Sorry to have mentioned the names of two works of art, Doctor.” “Quite all right. I hear all sorts of things here. I'm used to it.” “I do seem to get the feeling that it's somehow against house rules for me to call upon my literary reserves in these skirmishes of ours, but the only point I'm trying to make is that ‘moral delinquency' has been on the minds of serious people for a long time now. And why ‘delinquents,' anyway? Won't ‘independent spirits' do? It's no
less
accurate.” “I only mean to suggest that they aren't wholly harmless types.” “Wholly harmless types probably lead rather constricted lives, don't you think?” “On the other hand, one oughtn't to underestimate the pain, the isolation, the uncertainty, and everything else unpleasant that may accompany ‘independence' of this kind. Look at Helen now.” “Please, look at me now.” “I am. I do. I suspect that she is worse off. You at least haven't put
all
your eggs in that basket.” “I cannot maintain an erection, Dr. Klinger. I cannot maintain a smile, for that matter.” Whereupon his phone rings.

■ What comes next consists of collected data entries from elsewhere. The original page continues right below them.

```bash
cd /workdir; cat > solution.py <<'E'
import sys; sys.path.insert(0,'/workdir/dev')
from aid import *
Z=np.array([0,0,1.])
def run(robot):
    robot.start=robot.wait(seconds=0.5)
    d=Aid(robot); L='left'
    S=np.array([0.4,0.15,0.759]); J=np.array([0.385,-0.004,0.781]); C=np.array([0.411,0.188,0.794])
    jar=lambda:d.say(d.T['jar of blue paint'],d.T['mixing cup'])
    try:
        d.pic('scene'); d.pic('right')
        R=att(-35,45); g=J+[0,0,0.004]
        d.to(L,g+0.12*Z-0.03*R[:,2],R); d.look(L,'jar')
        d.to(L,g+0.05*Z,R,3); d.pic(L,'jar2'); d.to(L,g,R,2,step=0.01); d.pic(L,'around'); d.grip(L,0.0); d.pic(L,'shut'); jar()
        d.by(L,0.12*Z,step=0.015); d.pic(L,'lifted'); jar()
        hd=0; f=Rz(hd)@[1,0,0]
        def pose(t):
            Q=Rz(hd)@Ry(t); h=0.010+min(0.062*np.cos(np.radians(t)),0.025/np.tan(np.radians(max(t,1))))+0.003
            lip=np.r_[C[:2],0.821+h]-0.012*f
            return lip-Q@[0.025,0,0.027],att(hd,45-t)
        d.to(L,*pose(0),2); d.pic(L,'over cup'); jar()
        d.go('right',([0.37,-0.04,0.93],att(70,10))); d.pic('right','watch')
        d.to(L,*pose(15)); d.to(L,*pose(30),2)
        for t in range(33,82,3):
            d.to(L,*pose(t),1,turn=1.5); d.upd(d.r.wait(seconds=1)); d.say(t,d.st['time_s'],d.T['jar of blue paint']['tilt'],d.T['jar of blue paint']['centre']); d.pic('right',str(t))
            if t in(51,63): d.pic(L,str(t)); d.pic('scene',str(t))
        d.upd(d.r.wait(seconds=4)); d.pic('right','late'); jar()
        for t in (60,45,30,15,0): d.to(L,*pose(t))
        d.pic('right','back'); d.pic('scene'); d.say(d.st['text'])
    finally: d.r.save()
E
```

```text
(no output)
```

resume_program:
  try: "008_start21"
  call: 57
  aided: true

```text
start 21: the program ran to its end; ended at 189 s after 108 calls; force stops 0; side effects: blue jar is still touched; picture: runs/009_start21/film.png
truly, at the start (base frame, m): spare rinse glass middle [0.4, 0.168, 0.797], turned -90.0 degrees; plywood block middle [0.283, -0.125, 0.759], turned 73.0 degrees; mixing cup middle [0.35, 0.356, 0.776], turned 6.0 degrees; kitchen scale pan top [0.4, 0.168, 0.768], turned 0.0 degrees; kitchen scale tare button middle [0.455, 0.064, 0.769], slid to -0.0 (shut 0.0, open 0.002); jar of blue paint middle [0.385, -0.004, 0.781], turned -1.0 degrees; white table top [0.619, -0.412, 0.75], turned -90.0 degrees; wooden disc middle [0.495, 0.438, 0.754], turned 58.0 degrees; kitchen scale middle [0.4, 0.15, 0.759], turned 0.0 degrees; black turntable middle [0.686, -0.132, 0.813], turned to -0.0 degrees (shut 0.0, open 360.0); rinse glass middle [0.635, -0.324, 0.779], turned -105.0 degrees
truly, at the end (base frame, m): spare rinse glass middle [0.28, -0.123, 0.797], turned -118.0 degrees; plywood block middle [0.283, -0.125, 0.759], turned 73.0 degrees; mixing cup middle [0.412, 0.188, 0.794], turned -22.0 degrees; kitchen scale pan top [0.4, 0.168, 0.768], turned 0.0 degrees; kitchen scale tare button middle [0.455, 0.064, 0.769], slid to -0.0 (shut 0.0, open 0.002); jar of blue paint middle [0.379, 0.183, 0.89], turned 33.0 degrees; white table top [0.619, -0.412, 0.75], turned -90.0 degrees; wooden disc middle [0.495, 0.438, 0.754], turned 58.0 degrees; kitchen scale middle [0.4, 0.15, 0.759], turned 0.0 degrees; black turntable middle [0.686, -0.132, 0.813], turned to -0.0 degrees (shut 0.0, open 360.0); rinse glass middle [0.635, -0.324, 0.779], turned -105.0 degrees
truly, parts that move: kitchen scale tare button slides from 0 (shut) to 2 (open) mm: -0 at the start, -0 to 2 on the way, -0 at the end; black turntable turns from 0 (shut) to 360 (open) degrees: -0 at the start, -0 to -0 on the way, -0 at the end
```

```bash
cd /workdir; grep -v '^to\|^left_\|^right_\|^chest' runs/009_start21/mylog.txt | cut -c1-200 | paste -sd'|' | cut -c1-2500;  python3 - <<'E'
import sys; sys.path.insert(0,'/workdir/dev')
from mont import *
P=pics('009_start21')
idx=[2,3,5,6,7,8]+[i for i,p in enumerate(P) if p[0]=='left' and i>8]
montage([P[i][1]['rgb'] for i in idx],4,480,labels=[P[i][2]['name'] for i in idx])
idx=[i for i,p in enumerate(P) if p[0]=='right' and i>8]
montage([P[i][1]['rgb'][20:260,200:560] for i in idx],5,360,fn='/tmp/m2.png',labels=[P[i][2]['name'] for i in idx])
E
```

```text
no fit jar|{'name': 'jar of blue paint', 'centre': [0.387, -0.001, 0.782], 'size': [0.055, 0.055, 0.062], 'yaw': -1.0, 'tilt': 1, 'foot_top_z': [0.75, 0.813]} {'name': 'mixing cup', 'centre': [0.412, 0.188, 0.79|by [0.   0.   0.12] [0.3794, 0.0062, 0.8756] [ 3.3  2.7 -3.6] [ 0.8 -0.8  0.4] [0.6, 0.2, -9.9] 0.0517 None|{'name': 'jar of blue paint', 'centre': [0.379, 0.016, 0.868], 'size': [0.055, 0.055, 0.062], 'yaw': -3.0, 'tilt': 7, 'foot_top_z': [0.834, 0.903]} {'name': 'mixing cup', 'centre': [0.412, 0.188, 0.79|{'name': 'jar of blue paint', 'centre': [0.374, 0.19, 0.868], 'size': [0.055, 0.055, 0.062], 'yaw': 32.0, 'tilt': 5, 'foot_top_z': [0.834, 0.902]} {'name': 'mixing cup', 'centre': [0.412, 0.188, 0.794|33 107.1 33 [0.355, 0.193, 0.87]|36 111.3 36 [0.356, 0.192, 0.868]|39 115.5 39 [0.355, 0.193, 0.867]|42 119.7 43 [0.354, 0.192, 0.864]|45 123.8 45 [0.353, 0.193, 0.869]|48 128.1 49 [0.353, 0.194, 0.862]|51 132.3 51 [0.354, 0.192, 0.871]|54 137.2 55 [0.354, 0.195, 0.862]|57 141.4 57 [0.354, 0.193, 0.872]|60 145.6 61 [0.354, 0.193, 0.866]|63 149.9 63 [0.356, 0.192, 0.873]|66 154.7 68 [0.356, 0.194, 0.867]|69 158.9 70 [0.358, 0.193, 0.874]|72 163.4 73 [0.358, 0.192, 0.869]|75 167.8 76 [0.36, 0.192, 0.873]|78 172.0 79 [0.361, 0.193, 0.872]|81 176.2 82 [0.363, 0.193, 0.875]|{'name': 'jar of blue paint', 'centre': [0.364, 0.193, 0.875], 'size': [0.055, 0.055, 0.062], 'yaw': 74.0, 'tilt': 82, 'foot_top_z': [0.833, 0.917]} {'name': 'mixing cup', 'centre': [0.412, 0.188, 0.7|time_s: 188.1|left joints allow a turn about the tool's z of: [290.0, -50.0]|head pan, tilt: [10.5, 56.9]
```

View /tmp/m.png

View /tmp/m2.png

Fastened to no one and to nothing, drifting, drifting, sometimes, frighteningly, sinking; and, with the relentlessly clever and commonsensical doctor, quarreling, bickering, and debating, arguing yet again the subject which had been the source of so much marital bitterness—only when I am supine it is generally I who wind up taking Helen's part, while he who sits up takes mine.

*   *   *

Each winter my parents come down to New York City to spend three or four days visiting family, friends, and favorite guests. In times gone by, we all used to stay on West End Avenue with my father's younger brother, Larry, a successful kosher caterer, and his wife, Sylvia, the Benvenuto Cellini of strudel, and, in childhood, my favorite aunt. Until I was fourteen, I would, to my astonished delight, be put to bed there in the same room with my cousin Lorraine. Sleeping beside a bed with a live girl in it—a “developing” girl, at that—going out to dine at Moskowitz and Lupowitz (on food described by my father as
nearly
as good as what is prepared in the kitchen of the Hungarian Royale), waiting in subfreezing temperatures to get in to see the Rockettes, sipping cocoa amid the thick draperies and the imposing furniture sets of haberdashery wholesalers and produce merchants whom I have known only in their voluminous half-sleeve shirts and their drooping swim trunks, and who are called by my father the Apple King and the Herring King and the Pajama King—everything about these New York visits hold a secret thrill for me, and invariably from “overexcitement” I develop a “strep throat” on the drive home, and back on our mountaintop have to spend at least two or three days in bed recovering. “We didn't visit Herbie,” I say sullenly, only seconds before our departure—to which my mother invariably responds, “A summer isn't enough with him? We have to travel to Brooklyn to make a special trip?” “Belle, he's teasing you,” my father says, but on the sly shakes a fist in my direction, as though for mentioning the Fart King to my mother I deserve no less than a blow to the head.